The new sanctions are also no more likely to produce policy change than their predecessors. In fact, they may be less likely to do so if only because they have no clear goals. The Obama administration’s Crimea- and Ukraine-related sanctions were at least nominally focused on ending Russian aggression in Ukraine, but the new sanctions are far less specific and more open-ended. Congress seems more focused on punishing Russia for its actions in the 2016 elections, and perhaps in weakening the country over the long-term, than on any concrete policy goals.

As a result, it’s hard to see when and how the United States will end these sanctions, leaving little incentive for the Kremlin to change its behavior. The sanctions may even be beneficial for Russian President Vladimir Putin, allowing him to portray his country’s economic problems as Western-imposed rather than the result of his own poor mismanagement. Putin is facing a presidential election in March, and although no one expects that it will be free or fair, sanctions may boost his popularity and reduce the perception that the election is rigged.


The sanctions are also emblematic of a larger problem in U.S.-Russian relations. Everyone acknowledges that the relationship is at its worst point since the Cold War, but few have any idea of how to improve it. A series of poor decisions over the last 20 years by policymakers on both sides—particularly Russian aggression in its near abroad and growing domestic repression, but also Western expansion of NATO—have undermined the potential for anything like a working partnership. With the world’s largest arsenal of nuclear weapons, Russia remains the only country capable of utterly destroying the United States, but is a vital interlocutor on issues such as nonproliferation and the global arms trade. 

Russian interference in the 2016 election, whatever its true impact, only adds to this policy paralysis. By tying Trump’s hands on sanctions, Congress has made clear that it does not trust this president to manage the United States’ ties with Russia. It will not be possible for the administration to advance a new approach to Russia while hamstrung by allegations of collusion. In this politically charged environment, new sanctions—and confrontation more generally—have become the path of least resistance in the U.S.-Russia relationship.  

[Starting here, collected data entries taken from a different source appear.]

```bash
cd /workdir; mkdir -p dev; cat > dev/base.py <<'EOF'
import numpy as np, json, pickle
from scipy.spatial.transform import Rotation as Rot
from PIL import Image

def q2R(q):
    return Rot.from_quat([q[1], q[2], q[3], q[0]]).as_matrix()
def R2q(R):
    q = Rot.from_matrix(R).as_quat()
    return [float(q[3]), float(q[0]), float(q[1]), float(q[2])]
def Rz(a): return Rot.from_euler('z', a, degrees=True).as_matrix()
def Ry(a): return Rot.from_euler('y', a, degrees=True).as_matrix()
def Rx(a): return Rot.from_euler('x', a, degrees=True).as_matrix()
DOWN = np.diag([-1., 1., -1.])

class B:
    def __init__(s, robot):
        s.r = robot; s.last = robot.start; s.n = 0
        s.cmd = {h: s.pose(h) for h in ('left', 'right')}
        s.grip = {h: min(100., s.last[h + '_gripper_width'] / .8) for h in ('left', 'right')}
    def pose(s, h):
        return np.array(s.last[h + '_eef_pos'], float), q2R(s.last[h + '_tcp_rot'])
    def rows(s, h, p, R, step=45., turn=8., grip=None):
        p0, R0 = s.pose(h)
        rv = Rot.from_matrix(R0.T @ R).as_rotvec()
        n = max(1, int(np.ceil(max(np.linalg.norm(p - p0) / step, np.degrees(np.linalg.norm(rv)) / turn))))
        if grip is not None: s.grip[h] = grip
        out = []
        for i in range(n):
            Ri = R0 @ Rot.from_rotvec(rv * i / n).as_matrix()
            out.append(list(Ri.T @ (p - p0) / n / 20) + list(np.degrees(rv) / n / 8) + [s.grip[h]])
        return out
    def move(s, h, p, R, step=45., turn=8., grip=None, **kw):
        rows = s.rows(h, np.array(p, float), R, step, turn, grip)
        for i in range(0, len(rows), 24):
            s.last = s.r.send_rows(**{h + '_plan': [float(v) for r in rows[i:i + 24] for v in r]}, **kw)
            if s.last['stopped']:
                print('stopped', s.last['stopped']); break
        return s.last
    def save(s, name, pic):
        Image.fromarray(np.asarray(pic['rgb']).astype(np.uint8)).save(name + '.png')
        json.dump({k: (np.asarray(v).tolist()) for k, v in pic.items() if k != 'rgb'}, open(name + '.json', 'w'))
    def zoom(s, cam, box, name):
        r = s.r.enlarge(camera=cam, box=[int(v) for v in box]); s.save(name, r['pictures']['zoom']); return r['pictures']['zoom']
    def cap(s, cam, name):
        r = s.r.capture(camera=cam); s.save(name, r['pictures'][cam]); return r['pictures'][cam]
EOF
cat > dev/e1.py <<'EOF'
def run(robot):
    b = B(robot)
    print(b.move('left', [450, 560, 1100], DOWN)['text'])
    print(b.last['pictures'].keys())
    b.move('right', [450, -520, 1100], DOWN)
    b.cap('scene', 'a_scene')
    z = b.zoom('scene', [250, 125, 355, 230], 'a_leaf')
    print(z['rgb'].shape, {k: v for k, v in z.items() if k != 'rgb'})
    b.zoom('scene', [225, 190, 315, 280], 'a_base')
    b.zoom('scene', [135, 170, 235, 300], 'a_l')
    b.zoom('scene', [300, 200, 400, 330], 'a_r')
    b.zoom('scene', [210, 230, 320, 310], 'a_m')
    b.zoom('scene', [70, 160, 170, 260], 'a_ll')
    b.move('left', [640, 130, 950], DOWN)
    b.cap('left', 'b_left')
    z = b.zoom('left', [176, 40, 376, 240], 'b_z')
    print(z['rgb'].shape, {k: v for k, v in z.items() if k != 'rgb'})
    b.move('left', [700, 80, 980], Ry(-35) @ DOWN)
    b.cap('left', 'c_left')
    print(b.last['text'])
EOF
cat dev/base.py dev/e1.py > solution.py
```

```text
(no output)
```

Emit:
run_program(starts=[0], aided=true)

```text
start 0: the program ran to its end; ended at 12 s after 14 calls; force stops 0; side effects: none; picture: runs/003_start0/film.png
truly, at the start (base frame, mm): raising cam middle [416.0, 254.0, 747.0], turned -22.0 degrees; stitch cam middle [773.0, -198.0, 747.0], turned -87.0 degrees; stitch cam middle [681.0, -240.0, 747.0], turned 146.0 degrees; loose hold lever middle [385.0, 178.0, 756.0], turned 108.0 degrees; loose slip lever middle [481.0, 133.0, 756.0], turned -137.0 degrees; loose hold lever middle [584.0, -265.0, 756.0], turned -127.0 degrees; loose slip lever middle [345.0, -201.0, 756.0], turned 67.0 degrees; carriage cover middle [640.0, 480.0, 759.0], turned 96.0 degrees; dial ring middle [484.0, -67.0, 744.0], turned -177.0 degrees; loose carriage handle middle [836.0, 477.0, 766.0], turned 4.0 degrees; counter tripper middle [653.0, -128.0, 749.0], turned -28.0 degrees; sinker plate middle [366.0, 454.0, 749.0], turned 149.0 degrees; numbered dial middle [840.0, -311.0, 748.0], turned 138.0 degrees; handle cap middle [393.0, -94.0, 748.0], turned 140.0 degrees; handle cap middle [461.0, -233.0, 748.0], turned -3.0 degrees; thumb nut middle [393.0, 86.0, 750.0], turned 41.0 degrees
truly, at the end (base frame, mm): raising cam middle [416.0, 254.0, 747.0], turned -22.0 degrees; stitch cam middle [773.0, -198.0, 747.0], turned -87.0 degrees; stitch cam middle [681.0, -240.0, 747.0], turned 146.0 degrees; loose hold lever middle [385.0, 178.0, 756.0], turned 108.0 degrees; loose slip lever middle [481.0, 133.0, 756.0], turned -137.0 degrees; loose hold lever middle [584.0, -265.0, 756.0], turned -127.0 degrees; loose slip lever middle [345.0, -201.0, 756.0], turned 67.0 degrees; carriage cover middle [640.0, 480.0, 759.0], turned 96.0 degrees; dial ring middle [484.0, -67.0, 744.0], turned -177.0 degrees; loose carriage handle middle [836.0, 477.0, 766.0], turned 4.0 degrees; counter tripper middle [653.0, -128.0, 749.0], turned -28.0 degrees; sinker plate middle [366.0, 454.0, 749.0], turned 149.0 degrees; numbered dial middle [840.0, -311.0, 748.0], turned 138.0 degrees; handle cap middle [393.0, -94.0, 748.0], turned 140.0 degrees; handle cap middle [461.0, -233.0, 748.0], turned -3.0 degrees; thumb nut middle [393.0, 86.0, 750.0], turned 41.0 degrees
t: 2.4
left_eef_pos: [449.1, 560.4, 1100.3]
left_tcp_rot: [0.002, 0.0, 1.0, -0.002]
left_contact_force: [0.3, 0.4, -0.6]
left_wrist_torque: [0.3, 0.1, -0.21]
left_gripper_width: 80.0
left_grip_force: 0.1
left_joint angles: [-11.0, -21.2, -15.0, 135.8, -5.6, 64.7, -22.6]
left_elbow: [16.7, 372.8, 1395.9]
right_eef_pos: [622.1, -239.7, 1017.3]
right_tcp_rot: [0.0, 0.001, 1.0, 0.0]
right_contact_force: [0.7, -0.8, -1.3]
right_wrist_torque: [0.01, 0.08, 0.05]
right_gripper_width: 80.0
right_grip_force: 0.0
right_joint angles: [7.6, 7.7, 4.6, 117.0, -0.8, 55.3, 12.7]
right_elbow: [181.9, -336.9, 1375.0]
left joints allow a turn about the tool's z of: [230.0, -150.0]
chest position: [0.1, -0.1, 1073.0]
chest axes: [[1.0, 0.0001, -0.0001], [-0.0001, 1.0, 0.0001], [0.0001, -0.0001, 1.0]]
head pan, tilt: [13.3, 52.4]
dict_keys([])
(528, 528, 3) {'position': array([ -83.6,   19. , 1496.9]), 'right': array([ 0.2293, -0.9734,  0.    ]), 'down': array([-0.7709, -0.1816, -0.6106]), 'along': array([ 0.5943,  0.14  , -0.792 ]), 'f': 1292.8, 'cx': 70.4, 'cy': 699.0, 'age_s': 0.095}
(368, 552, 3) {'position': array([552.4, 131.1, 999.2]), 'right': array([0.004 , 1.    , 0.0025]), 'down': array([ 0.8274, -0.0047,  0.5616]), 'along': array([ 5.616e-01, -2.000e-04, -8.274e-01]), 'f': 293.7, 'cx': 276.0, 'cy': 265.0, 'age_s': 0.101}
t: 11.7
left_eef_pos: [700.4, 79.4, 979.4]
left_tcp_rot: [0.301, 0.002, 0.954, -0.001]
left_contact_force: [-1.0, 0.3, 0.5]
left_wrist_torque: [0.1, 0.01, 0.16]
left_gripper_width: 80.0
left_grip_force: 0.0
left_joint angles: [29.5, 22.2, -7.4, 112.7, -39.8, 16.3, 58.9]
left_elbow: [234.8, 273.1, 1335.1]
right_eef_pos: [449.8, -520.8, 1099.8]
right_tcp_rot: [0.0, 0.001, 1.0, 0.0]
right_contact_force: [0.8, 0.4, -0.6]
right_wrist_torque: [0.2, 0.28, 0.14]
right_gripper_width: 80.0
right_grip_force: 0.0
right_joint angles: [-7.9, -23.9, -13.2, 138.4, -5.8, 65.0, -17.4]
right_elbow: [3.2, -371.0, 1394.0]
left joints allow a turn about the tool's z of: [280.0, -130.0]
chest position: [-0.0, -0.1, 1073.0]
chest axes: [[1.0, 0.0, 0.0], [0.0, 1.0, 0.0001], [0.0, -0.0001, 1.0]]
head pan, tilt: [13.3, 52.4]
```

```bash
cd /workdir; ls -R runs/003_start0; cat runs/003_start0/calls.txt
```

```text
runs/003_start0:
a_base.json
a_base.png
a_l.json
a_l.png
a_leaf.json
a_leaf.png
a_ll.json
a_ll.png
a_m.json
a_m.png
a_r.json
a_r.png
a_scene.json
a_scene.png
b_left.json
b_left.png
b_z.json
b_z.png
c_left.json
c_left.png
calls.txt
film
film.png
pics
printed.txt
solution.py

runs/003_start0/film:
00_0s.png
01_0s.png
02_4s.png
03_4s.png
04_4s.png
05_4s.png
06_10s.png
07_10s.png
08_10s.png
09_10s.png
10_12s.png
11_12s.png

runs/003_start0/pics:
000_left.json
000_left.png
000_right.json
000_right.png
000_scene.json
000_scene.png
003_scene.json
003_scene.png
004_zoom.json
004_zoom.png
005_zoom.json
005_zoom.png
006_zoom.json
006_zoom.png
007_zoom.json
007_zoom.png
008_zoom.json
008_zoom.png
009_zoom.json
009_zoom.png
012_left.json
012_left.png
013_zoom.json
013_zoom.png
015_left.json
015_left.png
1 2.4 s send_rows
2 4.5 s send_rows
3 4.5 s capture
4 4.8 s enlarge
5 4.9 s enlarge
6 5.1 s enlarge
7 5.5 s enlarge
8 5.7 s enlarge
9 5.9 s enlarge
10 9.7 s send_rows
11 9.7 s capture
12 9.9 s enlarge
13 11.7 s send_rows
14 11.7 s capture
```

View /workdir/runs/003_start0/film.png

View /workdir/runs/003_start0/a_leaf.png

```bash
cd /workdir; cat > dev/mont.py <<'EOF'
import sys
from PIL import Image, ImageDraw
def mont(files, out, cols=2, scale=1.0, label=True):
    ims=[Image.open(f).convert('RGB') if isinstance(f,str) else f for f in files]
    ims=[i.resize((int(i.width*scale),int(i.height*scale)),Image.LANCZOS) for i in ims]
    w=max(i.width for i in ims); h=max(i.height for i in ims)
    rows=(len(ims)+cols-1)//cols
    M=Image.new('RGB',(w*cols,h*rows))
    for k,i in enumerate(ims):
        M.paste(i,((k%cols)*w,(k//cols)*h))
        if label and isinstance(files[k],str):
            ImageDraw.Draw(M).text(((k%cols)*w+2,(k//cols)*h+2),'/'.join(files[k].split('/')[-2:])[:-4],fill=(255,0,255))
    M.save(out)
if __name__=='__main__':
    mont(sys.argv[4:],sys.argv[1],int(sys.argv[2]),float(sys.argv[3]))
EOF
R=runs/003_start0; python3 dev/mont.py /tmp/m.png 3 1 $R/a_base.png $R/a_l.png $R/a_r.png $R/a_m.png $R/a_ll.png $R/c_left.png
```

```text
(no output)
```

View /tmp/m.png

Yet in limiting the president’s ability to repeal the sanctions, Congress has also tied the hands of future administrations, and set the United States up for disagreements with its European allies in the long term. Just as the Jackson-Vanik amendment poisoned U.S.-Russian relations long after the Cold War ended, this sanctions bill reduces future flexibility in negotiations with Russia and inhibits the ability to cooperate in key areas, whether on arms control or conflicts in Syria, Ukraine, and elsewhere.

Congress’ decision to punish Russia for its actions—and to constrain Trump’s abilities to reverse that punishment—is understandable, but it locks U.S.-Russian relations into a path of confrontation and offers no off-ramp from rising tensions. As a result, things may get worse before they get better.